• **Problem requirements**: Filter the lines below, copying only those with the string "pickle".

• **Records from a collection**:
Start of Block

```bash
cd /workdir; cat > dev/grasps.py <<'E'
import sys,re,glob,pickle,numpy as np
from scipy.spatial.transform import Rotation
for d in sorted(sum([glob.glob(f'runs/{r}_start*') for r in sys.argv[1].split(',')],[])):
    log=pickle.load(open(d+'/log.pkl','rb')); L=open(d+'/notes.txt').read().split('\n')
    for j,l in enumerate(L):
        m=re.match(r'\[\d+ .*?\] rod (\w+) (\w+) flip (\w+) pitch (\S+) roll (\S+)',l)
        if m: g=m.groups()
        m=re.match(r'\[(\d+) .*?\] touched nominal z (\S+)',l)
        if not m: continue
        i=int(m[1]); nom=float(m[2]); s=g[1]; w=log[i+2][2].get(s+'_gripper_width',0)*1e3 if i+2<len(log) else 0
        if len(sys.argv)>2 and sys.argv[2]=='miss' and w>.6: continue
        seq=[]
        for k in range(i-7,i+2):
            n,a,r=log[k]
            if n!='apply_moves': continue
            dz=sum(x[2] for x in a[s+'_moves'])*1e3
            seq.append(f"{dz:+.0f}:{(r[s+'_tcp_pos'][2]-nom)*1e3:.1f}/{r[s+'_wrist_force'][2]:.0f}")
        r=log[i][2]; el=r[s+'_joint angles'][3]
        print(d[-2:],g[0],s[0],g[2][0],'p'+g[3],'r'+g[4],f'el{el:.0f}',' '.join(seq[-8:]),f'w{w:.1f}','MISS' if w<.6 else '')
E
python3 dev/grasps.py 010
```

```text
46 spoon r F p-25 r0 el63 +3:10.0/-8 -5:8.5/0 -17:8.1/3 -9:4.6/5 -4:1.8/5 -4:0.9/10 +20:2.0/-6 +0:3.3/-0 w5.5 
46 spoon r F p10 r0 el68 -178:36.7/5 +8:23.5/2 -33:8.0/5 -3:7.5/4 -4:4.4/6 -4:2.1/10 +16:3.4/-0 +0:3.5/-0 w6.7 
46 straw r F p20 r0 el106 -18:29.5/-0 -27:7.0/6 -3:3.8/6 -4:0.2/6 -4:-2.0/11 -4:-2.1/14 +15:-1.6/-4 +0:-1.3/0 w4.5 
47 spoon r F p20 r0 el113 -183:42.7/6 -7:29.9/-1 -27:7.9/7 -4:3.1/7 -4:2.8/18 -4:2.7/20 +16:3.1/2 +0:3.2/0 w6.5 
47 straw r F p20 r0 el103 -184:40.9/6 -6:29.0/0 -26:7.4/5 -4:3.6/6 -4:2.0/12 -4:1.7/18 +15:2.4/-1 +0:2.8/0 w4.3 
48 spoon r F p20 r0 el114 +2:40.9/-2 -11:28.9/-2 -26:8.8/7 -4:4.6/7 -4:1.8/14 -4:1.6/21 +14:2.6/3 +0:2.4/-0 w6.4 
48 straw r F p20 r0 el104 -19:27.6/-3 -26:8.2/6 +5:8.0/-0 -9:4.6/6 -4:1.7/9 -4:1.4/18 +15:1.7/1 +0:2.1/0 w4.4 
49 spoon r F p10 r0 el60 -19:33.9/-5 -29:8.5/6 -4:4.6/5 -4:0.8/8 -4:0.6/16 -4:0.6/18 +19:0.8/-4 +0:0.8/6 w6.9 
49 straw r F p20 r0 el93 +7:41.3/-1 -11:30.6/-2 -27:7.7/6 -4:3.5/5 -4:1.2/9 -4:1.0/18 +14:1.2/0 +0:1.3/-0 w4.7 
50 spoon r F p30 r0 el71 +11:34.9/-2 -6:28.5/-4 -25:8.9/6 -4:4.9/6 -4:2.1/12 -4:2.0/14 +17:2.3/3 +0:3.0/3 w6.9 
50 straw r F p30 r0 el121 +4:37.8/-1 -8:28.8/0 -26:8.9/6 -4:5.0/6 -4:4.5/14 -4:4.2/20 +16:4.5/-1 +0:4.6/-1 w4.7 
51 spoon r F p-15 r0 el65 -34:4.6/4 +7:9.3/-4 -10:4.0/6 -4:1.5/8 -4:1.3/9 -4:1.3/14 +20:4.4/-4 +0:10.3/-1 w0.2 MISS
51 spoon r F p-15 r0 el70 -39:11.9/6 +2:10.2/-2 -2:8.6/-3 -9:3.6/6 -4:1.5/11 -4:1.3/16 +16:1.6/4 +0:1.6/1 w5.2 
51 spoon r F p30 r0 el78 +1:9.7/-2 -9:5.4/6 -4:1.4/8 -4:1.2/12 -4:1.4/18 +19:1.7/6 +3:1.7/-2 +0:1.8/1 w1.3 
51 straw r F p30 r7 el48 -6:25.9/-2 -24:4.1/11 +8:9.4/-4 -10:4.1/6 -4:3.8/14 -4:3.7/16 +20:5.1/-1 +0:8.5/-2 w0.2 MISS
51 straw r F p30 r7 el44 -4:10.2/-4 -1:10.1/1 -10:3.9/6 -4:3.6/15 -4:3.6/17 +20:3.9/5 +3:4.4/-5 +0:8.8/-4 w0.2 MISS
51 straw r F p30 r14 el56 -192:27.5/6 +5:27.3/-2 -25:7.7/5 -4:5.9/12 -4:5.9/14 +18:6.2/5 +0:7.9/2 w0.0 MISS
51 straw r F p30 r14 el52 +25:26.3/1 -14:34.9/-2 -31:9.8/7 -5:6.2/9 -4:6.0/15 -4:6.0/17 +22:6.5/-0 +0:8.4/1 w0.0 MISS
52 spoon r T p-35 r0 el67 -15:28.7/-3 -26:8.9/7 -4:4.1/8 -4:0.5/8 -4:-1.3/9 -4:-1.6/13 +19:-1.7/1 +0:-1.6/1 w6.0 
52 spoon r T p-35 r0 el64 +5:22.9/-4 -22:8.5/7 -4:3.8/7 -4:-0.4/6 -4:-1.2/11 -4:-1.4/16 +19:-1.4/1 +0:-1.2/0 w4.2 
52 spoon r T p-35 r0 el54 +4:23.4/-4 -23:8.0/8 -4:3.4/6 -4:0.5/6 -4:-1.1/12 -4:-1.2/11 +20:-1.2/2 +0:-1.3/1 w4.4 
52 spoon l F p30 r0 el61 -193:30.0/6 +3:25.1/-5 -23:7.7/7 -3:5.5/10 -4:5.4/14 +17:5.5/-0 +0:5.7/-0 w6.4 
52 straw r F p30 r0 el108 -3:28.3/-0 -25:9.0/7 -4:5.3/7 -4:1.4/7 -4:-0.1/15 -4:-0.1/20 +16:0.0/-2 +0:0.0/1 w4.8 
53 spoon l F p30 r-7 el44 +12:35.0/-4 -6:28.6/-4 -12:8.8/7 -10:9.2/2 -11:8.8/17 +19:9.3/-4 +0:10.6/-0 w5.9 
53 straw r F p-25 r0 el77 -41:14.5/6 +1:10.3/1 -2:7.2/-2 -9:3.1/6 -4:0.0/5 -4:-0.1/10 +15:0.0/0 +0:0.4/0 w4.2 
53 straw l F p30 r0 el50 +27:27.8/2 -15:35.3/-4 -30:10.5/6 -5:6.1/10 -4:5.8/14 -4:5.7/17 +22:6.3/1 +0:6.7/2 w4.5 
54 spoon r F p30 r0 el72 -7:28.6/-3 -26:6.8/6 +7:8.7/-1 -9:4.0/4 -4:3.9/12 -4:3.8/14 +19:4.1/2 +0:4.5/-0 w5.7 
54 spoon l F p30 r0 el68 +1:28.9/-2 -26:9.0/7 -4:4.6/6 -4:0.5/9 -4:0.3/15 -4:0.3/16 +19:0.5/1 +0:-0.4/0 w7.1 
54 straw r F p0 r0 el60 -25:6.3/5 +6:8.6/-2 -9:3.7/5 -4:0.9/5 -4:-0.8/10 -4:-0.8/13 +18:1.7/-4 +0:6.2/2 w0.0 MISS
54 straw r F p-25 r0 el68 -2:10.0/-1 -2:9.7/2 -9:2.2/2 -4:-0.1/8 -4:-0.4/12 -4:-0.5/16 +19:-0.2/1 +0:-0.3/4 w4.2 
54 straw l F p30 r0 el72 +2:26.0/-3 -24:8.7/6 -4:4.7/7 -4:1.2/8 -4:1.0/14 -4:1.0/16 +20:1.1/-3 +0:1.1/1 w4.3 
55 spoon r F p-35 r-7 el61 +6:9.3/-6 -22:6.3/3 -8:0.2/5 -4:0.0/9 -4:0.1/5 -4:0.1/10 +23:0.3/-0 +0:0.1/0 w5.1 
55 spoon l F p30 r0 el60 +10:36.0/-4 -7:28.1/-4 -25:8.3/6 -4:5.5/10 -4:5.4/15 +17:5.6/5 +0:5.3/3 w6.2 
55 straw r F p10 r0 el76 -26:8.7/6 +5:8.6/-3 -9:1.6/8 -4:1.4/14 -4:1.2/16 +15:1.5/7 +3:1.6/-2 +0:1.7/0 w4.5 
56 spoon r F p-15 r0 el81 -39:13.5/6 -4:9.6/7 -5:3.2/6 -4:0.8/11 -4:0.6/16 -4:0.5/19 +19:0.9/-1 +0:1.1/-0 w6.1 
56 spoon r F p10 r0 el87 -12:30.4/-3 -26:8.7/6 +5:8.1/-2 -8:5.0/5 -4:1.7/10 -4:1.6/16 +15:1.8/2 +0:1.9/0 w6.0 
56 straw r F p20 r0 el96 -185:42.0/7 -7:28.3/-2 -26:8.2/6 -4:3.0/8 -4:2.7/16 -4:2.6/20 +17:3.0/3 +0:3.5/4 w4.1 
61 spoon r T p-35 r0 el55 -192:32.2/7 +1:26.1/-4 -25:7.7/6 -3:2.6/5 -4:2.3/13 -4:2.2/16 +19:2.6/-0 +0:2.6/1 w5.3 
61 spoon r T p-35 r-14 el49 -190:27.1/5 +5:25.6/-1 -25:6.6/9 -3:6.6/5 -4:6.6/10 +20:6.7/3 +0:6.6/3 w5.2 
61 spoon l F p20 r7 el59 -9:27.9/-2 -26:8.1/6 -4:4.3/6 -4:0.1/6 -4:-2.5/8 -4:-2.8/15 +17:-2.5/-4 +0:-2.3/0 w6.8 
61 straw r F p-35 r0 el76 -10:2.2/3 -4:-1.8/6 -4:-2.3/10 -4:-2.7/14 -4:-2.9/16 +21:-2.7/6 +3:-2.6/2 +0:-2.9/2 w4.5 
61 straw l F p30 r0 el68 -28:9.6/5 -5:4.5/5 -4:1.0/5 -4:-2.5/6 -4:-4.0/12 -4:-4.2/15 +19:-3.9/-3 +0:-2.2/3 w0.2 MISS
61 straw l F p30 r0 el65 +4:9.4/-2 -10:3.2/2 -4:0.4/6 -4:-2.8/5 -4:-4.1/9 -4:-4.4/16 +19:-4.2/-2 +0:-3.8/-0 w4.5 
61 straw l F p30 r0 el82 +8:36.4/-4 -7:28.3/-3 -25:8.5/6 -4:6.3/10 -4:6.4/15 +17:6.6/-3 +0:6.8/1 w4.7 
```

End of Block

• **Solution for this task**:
import sys,re,glob,pickle,numpy as np
    log=pickle.load(open(d+'/log.pkl','rb')); L=open(d+'/notes.txt').read().split('\n')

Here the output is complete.